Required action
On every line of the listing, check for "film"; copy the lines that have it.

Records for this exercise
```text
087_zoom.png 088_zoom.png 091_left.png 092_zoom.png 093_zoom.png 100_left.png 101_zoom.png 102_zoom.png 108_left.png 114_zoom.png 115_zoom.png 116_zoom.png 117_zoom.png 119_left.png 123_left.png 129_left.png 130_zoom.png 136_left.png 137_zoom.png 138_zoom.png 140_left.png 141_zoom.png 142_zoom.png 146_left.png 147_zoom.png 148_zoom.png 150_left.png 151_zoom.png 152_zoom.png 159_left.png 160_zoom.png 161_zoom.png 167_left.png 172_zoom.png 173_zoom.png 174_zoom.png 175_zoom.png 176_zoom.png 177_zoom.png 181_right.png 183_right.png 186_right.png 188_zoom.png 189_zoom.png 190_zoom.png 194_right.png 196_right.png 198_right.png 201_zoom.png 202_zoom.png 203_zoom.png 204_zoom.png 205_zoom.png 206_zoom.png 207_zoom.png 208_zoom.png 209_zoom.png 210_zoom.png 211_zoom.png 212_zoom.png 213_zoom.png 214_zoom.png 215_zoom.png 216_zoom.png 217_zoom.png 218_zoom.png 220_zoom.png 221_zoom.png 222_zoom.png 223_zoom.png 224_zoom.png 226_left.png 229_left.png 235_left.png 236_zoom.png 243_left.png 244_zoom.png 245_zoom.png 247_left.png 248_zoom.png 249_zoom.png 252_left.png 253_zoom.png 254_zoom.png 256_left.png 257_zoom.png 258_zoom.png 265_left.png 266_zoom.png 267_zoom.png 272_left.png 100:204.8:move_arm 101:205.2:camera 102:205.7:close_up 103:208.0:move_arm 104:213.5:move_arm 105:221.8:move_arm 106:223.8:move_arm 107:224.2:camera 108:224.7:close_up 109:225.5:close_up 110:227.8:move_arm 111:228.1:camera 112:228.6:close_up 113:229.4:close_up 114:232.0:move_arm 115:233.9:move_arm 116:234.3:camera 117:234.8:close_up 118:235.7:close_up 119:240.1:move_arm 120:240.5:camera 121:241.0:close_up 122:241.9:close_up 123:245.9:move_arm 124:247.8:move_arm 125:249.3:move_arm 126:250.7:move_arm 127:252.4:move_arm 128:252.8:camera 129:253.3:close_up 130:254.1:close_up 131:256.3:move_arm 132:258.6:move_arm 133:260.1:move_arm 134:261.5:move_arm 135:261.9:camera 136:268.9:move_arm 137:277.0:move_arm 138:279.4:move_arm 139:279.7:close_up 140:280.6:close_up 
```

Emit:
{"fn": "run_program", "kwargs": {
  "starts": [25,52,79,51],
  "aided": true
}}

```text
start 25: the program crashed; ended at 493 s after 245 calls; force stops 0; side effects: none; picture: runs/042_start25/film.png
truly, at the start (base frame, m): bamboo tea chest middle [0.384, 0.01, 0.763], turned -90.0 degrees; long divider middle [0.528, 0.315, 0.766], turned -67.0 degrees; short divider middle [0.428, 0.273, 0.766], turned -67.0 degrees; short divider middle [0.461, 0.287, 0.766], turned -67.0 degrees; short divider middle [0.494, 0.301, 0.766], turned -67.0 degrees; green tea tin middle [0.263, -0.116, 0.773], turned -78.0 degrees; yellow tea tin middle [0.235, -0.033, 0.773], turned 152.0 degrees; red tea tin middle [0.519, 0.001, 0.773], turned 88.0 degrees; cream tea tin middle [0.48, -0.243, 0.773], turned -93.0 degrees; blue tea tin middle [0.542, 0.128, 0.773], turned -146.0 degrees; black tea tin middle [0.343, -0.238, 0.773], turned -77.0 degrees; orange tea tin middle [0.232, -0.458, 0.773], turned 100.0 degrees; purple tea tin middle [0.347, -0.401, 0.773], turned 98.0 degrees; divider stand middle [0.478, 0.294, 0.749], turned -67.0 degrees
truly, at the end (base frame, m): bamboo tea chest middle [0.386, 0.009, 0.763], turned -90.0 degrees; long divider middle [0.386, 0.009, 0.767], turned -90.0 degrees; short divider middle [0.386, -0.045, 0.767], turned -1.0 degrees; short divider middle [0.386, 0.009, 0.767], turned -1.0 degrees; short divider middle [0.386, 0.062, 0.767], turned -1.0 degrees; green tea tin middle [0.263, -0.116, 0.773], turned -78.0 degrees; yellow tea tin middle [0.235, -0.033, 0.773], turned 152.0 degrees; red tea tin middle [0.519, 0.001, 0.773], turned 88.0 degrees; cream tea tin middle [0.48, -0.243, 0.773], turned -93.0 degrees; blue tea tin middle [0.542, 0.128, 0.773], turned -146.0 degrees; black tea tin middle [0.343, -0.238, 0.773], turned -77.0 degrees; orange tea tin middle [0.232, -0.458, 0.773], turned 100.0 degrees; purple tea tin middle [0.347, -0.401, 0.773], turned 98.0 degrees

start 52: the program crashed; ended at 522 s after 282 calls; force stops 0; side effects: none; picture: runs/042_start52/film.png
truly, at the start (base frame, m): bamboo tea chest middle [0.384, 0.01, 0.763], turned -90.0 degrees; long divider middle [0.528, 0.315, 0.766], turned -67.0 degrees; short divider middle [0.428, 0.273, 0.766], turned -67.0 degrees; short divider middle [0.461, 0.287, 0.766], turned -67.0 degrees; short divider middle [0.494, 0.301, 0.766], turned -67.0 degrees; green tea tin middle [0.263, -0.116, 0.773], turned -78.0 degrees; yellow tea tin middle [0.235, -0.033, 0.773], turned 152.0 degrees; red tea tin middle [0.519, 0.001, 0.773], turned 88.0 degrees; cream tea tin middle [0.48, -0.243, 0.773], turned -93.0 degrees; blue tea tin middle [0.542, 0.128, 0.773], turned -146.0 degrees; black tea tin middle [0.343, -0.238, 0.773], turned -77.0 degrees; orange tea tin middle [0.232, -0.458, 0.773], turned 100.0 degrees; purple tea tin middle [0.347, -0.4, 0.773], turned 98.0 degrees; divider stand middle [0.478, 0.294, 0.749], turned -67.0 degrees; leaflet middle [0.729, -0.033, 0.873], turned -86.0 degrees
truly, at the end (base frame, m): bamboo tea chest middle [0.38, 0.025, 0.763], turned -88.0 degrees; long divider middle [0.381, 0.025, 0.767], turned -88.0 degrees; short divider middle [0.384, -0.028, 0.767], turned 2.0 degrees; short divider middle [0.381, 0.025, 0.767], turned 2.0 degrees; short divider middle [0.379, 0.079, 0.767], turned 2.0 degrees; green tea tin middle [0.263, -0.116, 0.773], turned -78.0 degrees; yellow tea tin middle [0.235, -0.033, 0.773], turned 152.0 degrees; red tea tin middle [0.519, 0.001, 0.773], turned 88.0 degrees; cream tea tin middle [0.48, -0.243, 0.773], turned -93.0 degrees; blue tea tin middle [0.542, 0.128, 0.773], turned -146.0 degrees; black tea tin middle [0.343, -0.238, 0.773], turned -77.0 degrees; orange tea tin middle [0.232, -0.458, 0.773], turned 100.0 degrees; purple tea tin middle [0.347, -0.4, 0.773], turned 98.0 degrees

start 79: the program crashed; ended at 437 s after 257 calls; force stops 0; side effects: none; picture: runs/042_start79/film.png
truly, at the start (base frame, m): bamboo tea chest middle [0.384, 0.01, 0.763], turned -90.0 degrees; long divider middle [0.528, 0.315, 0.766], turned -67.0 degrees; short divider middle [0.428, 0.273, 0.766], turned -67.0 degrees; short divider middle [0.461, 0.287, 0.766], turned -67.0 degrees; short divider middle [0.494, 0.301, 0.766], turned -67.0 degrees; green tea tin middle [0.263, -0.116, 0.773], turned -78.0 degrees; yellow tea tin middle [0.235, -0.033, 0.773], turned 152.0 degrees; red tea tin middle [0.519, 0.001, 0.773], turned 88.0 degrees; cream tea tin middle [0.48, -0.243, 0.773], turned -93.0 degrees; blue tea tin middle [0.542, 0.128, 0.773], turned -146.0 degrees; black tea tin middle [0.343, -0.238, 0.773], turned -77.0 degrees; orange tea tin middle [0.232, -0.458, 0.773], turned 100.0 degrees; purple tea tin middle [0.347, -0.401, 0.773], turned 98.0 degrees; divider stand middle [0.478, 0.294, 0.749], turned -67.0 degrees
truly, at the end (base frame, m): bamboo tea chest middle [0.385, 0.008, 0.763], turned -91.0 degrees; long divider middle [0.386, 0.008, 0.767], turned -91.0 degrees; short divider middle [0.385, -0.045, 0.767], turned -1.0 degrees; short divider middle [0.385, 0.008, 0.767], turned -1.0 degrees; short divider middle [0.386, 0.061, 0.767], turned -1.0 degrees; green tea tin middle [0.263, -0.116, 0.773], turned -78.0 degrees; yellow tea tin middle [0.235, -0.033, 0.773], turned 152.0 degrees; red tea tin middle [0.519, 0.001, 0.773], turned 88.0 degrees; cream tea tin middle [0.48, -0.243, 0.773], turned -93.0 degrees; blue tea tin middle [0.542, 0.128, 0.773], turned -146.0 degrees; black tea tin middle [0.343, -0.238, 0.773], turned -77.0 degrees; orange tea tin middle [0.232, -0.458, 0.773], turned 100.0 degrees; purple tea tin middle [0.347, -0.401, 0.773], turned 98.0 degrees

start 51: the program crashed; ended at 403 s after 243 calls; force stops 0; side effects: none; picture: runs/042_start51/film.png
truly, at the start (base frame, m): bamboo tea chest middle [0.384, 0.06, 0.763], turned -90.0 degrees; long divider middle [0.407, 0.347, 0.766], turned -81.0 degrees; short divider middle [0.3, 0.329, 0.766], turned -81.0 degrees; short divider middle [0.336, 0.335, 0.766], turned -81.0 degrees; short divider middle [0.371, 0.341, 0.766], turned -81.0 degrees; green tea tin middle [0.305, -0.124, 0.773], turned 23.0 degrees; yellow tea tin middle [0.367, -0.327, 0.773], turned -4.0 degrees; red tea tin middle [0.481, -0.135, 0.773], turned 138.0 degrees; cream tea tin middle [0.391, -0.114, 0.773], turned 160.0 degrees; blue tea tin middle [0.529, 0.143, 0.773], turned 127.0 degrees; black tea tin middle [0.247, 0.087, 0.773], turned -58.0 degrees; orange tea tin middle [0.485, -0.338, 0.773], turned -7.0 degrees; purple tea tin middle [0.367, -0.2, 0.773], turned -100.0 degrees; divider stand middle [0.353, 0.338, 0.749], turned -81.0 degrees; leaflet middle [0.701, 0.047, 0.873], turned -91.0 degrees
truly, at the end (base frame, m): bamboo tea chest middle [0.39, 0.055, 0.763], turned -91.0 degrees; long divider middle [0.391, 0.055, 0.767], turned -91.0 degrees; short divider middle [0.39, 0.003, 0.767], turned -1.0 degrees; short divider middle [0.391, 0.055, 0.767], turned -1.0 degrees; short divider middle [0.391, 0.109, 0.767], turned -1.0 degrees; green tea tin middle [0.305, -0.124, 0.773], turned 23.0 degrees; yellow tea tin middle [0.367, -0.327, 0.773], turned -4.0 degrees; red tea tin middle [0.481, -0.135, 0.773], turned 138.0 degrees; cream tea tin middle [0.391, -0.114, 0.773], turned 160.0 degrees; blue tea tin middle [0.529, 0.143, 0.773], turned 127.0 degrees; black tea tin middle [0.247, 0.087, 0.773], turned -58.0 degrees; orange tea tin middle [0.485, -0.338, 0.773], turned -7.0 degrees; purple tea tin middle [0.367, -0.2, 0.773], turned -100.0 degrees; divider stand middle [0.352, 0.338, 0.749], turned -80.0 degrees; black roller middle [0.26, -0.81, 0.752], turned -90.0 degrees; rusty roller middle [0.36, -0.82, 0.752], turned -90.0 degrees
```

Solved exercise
start 25: the program crashed; ended at 493 s after 245 calls; force stops 0; side effects: none; picture: runs/042_start25/film.png
start 52: the program crashed; ended at 522 s after 282 calls; force stops 0; side effects: none; picture: runs/042_start52/film.png
start 79: the program crashed; ended at 437 s after 257 calls; force stops 0; side effects: none; picture: runs/042_start79/film.png
start 51: the program crashed; ended at 403 s after 243 calls; force stops 0; side effects: none; picture: runs/042_start51/film.png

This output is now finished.